One issue that has been identified is that the programs which incentivize the installation of buffers do not always resonate with their target audience.

“If you have an entire set of federal programs aimed at ecosystem restoration and you are using federal payments to incentivize it and 25 percent of the population is Amish, you have a program that doesn’t fit,” said Fowler, who added the Amish, due to their religious beliefs, do not receive support from federal programs.

Fowler stressed that whatever the solution, it must be something that can be implemented quickly and can be scaled up just as fast to meet the impending 2025 goal.

“The goal of the workshop was to have implementable science that makes a difference as well as to normalize riparian buffers in agriculture,” Fowler said. “And if we can figure out how to make a difference locally, Pennsylvania has the potential for guiding how the world can address what is a critical global question.”

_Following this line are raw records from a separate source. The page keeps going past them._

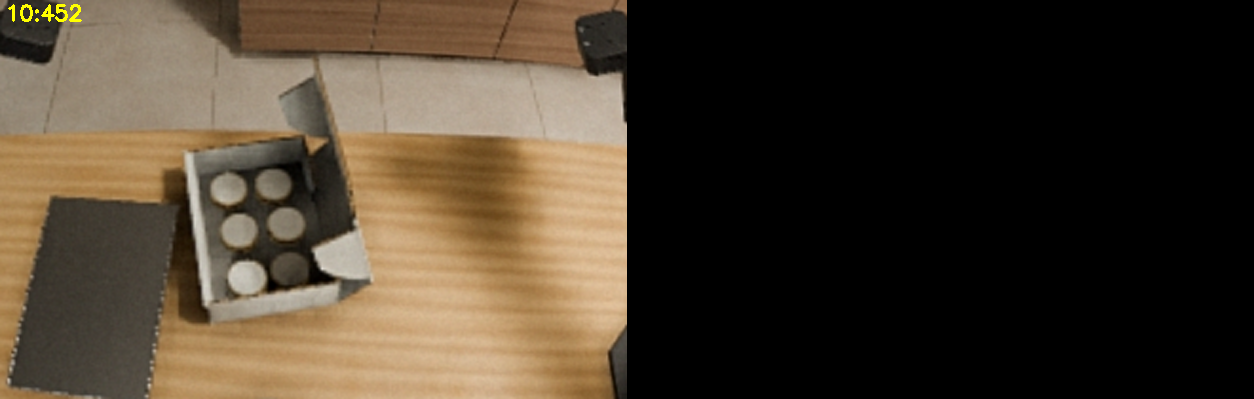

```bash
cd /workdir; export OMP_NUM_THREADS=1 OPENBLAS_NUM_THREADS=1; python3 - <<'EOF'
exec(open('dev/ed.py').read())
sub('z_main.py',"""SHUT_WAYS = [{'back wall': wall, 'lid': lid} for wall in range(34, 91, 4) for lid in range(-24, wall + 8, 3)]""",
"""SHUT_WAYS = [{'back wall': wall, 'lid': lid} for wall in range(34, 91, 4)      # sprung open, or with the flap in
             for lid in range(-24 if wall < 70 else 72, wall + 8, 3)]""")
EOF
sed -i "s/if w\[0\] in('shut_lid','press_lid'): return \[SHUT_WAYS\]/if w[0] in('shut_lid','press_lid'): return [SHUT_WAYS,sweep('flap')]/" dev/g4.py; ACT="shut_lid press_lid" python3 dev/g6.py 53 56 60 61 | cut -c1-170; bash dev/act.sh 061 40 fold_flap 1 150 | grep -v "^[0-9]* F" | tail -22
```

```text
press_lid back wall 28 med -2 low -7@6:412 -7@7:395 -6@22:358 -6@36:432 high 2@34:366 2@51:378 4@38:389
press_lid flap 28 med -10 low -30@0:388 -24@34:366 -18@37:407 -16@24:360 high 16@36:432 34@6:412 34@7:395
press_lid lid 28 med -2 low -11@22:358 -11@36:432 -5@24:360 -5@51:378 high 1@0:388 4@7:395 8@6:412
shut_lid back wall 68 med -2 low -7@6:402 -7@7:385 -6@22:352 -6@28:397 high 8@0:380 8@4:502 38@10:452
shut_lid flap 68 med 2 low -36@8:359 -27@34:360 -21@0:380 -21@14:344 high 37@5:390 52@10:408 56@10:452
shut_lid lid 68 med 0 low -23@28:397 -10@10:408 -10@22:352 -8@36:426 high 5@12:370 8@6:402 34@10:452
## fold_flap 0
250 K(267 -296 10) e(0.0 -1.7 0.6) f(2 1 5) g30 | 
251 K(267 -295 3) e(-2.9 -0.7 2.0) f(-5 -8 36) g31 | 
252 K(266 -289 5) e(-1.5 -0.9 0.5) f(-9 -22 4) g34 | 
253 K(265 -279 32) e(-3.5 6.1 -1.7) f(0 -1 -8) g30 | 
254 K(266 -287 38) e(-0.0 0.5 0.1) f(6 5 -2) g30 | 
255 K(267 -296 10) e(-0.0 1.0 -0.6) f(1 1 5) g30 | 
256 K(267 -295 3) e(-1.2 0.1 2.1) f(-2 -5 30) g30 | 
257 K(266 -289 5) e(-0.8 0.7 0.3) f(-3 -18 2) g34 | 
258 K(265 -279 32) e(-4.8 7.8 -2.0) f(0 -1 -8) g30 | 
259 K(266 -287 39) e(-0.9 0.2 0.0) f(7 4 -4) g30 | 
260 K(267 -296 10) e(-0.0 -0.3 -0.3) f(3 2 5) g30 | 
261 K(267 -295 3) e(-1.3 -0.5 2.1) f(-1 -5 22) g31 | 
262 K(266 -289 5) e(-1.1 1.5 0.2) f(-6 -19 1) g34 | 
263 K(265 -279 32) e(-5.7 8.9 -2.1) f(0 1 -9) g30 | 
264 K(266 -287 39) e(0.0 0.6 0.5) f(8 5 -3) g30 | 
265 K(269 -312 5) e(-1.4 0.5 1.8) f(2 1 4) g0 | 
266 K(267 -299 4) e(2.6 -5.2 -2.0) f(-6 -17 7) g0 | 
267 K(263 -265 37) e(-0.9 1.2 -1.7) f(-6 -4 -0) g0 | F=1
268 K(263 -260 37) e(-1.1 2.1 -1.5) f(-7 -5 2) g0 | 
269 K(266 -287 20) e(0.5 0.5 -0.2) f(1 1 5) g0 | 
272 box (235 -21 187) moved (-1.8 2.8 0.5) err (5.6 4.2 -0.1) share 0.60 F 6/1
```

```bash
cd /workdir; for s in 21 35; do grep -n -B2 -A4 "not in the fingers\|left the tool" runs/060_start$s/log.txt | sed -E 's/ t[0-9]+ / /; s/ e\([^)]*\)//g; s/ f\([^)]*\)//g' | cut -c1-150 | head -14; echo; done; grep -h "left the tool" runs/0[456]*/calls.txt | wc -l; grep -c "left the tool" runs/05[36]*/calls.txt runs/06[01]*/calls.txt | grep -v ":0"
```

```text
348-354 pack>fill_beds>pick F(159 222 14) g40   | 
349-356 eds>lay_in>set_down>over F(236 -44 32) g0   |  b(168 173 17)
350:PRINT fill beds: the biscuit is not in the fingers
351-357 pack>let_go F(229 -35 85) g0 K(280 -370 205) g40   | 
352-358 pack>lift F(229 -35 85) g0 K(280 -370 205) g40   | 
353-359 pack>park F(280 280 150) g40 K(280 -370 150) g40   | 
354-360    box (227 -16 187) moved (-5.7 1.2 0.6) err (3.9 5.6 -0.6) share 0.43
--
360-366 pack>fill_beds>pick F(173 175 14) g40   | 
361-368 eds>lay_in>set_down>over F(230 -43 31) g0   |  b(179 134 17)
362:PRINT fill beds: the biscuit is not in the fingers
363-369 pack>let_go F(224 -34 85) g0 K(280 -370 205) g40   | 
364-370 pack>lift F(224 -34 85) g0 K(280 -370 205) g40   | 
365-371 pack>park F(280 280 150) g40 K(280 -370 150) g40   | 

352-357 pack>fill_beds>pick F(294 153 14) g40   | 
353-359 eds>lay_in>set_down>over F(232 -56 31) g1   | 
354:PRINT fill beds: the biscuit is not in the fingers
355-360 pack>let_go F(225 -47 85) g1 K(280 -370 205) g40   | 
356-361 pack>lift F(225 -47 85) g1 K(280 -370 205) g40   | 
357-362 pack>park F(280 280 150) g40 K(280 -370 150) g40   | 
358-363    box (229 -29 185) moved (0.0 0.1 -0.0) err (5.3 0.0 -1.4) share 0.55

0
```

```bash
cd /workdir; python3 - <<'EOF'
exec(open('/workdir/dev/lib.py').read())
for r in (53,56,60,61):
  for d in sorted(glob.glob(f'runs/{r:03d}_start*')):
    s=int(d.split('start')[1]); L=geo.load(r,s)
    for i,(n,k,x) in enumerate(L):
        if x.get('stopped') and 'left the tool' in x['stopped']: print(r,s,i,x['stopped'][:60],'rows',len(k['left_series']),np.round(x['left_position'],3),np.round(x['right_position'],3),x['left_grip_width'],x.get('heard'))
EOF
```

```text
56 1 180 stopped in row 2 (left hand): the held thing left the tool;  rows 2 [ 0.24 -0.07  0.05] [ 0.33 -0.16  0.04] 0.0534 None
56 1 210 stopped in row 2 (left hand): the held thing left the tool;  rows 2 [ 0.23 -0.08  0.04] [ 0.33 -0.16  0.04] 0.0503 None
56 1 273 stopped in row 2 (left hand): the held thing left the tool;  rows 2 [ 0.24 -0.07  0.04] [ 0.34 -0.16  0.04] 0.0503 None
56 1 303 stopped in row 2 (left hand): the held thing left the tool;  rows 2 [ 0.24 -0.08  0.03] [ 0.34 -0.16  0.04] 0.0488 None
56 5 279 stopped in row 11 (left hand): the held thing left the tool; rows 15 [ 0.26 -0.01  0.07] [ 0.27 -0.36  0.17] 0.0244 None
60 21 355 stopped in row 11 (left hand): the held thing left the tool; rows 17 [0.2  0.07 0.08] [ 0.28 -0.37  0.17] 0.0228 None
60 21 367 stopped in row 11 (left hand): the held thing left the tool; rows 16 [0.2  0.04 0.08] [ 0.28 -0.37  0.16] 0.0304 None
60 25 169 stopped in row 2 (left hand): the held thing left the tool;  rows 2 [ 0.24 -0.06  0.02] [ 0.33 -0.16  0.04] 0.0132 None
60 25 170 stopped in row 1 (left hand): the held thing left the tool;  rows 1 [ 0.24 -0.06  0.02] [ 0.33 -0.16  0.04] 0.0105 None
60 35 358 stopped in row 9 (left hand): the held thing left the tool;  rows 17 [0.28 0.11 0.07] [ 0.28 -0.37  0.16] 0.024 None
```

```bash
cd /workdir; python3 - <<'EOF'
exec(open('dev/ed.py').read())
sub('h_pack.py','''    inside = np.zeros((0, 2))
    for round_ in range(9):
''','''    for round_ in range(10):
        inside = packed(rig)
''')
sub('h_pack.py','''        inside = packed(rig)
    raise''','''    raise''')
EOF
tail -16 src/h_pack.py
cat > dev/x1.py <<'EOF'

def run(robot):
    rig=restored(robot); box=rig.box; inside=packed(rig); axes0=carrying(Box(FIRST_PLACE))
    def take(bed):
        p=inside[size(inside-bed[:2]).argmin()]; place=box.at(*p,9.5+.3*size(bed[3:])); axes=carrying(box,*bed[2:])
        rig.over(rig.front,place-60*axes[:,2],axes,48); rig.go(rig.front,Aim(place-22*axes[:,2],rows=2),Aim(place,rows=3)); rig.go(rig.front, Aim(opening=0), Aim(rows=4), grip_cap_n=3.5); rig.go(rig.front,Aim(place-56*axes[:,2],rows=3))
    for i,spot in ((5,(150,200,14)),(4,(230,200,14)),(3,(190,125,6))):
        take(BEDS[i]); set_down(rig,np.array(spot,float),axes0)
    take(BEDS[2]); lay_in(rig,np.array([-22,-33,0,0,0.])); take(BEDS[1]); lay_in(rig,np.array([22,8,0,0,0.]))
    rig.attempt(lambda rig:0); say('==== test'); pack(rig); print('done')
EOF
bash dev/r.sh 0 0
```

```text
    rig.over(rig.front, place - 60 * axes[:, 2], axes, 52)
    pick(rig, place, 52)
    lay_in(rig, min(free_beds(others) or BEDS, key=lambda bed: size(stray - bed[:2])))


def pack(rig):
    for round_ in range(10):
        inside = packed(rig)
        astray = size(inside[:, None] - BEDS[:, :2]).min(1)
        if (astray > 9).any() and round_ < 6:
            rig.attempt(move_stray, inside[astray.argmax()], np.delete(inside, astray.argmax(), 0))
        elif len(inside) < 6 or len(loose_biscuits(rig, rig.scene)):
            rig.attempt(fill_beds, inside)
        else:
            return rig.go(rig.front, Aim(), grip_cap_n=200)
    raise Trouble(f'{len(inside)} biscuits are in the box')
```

The workshop was held in November with the Chesapeake Bay Program’s Scientific and Technical Advisory Committee (STAC). The Chesapeake Bay Program is a partnership made up of federal and state agencies, local governments, non-profit organizations and academic institutions. The workshop was facilitated by Fowler and Tom Richard, director of IEE. Veronika Vazhnik and Stephanie Herbstritt, both Penn State doctoral students in Agricultural and Biological Engineering, were key organizers.

Following the workshop, the workshop’s advisory committee plans to distill the lessons learned into a workshop report for STAC. Results from the workshop will help inform the Chesapeake Bay Program and ultimately the governors of the participating states. Materials from the workshop, including a preliminary webinar, are available online.